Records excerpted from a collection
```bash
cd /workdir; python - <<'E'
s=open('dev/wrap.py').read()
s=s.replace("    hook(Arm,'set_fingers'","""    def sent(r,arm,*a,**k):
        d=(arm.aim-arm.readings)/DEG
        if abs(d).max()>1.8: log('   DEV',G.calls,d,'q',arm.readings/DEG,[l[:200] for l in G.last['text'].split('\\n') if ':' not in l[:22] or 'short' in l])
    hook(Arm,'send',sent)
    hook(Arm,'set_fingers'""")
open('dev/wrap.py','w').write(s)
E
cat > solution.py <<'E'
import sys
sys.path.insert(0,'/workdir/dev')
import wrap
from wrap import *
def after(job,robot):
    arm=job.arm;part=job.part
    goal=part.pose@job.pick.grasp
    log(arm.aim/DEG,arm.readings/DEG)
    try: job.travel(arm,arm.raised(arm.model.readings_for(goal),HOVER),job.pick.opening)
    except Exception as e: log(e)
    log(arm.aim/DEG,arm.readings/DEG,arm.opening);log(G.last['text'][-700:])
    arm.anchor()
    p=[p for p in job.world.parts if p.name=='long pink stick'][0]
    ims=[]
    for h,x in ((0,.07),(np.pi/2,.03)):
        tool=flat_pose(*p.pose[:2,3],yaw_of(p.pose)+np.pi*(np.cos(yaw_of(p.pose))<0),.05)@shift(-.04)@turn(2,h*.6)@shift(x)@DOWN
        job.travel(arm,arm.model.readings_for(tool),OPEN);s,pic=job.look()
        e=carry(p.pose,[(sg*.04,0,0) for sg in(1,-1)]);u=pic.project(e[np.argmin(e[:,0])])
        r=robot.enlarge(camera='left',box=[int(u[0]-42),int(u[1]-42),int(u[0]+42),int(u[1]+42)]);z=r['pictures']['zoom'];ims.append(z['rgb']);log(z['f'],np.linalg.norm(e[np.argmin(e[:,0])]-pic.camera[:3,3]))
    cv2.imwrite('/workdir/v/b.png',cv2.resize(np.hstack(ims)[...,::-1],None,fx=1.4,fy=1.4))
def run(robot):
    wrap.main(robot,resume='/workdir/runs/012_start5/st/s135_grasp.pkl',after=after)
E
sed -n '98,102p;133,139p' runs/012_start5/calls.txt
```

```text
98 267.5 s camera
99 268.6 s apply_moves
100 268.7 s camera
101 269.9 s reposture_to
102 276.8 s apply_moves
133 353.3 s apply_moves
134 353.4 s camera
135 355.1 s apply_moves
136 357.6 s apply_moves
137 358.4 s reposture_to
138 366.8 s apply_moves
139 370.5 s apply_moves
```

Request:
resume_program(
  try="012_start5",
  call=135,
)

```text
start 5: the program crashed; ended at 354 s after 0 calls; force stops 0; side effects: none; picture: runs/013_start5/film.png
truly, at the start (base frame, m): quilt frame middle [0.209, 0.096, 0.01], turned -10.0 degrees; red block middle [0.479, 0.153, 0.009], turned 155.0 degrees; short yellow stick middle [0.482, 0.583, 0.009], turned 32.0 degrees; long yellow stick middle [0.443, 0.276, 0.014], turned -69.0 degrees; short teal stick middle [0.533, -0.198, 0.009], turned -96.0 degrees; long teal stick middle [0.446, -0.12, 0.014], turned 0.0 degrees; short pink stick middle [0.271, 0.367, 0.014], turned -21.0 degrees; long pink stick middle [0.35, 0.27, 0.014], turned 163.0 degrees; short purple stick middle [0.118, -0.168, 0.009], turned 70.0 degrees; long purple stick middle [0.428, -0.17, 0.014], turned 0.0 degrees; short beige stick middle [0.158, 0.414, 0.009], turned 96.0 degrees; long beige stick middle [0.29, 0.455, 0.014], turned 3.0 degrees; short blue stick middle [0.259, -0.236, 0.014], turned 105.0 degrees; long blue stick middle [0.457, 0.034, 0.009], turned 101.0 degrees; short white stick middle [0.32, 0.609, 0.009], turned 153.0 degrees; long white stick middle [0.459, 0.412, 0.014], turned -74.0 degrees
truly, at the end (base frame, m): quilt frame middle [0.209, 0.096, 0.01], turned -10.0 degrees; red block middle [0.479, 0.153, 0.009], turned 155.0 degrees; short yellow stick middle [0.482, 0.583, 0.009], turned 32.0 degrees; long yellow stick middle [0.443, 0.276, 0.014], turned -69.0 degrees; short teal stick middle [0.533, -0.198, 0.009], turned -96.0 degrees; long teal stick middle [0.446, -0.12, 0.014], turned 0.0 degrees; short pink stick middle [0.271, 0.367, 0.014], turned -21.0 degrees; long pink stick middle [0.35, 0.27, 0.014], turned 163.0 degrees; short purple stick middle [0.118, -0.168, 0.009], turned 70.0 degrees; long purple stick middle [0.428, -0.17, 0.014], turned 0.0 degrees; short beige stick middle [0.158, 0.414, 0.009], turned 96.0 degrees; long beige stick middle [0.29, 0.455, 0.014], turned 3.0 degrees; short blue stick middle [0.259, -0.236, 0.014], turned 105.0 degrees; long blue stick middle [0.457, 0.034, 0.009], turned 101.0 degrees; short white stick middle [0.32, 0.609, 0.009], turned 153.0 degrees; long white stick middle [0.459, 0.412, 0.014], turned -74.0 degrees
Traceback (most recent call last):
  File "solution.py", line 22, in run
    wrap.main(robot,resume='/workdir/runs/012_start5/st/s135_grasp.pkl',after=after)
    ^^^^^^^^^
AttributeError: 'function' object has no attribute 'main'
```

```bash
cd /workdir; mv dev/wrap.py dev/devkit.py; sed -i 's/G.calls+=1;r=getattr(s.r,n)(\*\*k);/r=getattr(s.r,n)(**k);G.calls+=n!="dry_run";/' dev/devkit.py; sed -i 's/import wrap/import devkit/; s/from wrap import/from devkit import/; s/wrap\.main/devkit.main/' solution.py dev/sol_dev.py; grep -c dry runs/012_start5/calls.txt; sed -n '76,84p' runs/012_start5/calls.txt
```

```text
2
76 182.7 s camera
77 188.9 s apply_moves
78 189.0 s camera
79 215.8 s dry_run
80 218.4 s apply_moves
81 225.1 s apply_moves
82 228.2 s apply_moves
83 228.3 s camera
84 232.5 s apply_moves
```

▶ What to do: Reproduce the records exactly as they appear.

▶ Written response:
```bash
cd /workdir; python - <<'E'
s=open('dev/wrap.py').read()
s=s.replace("    hook(Arm,'set_fingers'","""    def sent(r,arm,*a,**k):
        d=(arm.aim-arm.readings)/DEG
        if abs(d).max()>1.8: log('   DEV',G.calls,d,'q',arm.readings/DEG,[l[:200] for l in G.last['text'].split('\\n') if ':' not in l[:22] or 'short' in l])
    hook(Arm,'send',sent)
    hook(Arm,'set_fingers'""")
open('dev/wrap.py','w').write(s)
E
cat > solution.py <<'E'
import sys
sys.path.insert(0,'/workdir/dev')
import wrap
from wrap import *
def after(job,robot):
    arm=job.arm;part=job.part
    goal=part.pose@job.pick.grasp
    log(arm.aim/DEG,arm.readings/DEG)
    try: job.travel(arm,arm.raised(arm.model.readings_for(goal),HOVER),job.pick.opening)
    except Exception as e: log(e)
    log(arm.aim/DEG,arm.readings/DEG,arm.opening);log(G.last['text'][-700:])
    arm.anchor()
    p=[p for p in job.world.parts if p.name=='long pink stick'][0]
    ims=[]
    for h,x in ((0,.07),(np.pi/2,.03)):
        tool=flat_pose(*p.pose[:2,3],yaw_of(p.pose)+np.pi*(np.cos(yaw_of(p.pose))<0),.05)@shift(-.04)@turn(2,h*.6)@shift(x)@DOWN
        job.travel(arm,arm.model.readings_for(tool),OPEN);s,pic=job.look()
        e=carry(p.pose,[(sg*.04,0,0) for sg in(1,-1)]);u=pic.project(e[np.argmin(e[:,0])])
        r=robot.enlarge(camera='left',box=[int(u[0]-42),int(u[1]-42),int(u[0]+42),int(u[1]+42)]);z=r['pictures']['zoom'];ims.append(z['rgb']);log(z['f'],np.linalg.norm(e[np.argmin(e[:,0])]-pic.camera[:3,3]))
    cv2.imwrite('/workdir/v/b.png',cv2.resize(np.hstack(ims)[...,::-1],None,fx=1.4,fy=1.4))
def run(robot):
    wrap.main(robot,resume='/workdir/runs/012_start5/st/s135_grasp.pkl',after=after)
E
sed -n '98,102p;133,139p' runs/012_start5/calls.txt
```

```text
98 267.5 s camera
99 268.6 s apply_moves
100 268.7 s camera
101 269.9 s reposture_to
102 276.8 s apply_moves
133 353.3 s apply_moves
134 353.4 s camera
135 355.1 s apply_moves
136 357.6 s apply_moves
137 358.4 s reposture_to
138 366.8 s apply_moves
139 370.5 s apply_moves
```

Request:
resume_program(
  try="012_start5",
  call=135,
)

```text
start 5: the program crashed; ended at 354 s after 0 calls; force stops 0; side effects: none; picture: runs/013_start5/film.png
truly, at the start (base frame, m): quilt frame middle [0.209, 0.096, 0.01], turned -10.0 degrees; red block middle [0.479, 0.153, 0.009], turned 155.0 degrees; short yellow stick middle [0.482, 0.583, 0.009], turned 32.0 degrees; long yellow stick middle [0.443, 0.276, 0.014], turned -69.0 degrees; short teal stick middle [0.533, -0.198, 0.009], turned -96.0 degrees; long teal stick middle [0.446, -0.12, 0.014], turned 0.0 degrees; short pink stick middle [0.271, 0.367, 0.014], turned -21.0 degrees; long pink stick middle [0.35, 0.27, 0.014], turned 163.0 degrees; short purple stick middle [0.118, -0.168, 0.009], turned 70.0 degrees; long purple stick middle [0.428, -0.17, 0.014], turned 0.0 degrees; short beige stick middle [0.158, 0.414, 0.009], turned 96.0 degrees; long beige stick middle [0.29, 0.455, 0.014], turned 3.0 degrees; short blue stick middle [0.259, -0.236, 0.014], turned 105.0 degrees; long blue stick middle [0.457, 0.034, 0.009], turned 101.0 degrees; short white stick middle [0.32, 0.609, 0.009], turned 153.0 degrees; long white stick middle [0.459, 0.412, 0.014], turned -74.0 degrees
truly, at the end (base frame, m): quilt frame middle [0.209, 0.096, 0.01], turned -10.0 degrees; red block middle [0.479, 0.153, 0.009], turned 155.0 degrees; short yellow stick middle [0.482, 0.583, 0.009], turned 32.0 degrees; long yellow stick middle [0.443, 0.276, 0.014], turned -69.0 degrees; short teal stick middle [0.533, -0.198, 0.009], turned -96.0 degrees; long teal stick middle [0.446, -0.12, 0.014], turned 0.0 degrees; short pink stick middle [0.271, 0.367, 0.014], turned -21.0 degrees; long pink stick middle [0.35, 0.27, 0.014], turned 163.0 degrees; short purple stick middle [0.118, -0.168, 0.009], turned 70.0 degrees; long purple stick middle [0.428, -0.17, 0.014], turned 0.0 degrees; short beige stick middle [0.158, 0.414, 0.009], turned 96.0 degrees; long beige stick middle [0.29, 0.455, 0.014], turned 3.0 degrees; short blue stick middle [0.259, -0.236, 0.014], turned 105.0 degrees; long blue stick middle [0.457, 0.034, 0.009], turned 101.0 degrees; short white stick middle [0.32, 0.609, 0.009], turned 153.0 degrees; long white stick middle [0.459, 0.412, 0.014], turned -74.0 degrees
Traceback (most recent call last):
  File "solution.py", line 22, in run
    wrap.main(robot,resume='/workdir/runs/012_start5/st/s135_grasp.pkl',after=after)
    ^^^^^^^^^
AttributeError: 'function' object has no attribute 'main'
```

```bash
cd /workdir; mv dev/wrap.py dev/devkit.py; sed -i 's/G.calls+=1;r=getattr(s.r,n)(\*\*k);/r=getattr(s.r,n)(**k);G.calls+=n!="dry_run";/' dev/devkit.py; sed -i 's/import wrap/import devkit/; s/from wrap import/from devkit import/; s/wrap\.main/devkit.main/' solution.py dev/sol_dev.py; grep -c dry runs/012_start5/calls.txt; sed -n '76,84p' runs/012_start5/calls.txt
```

```text
2
76 182.7 s camera
77 188.9 s apply_moves
78 189.0 s camera
79 215.8 s dry_run
80 218.4 s apply_moves
81 225.1 s apply_moves
82 228.2 s apply_moves
83 228.3 s camera
84 232.5 s apply_moves
```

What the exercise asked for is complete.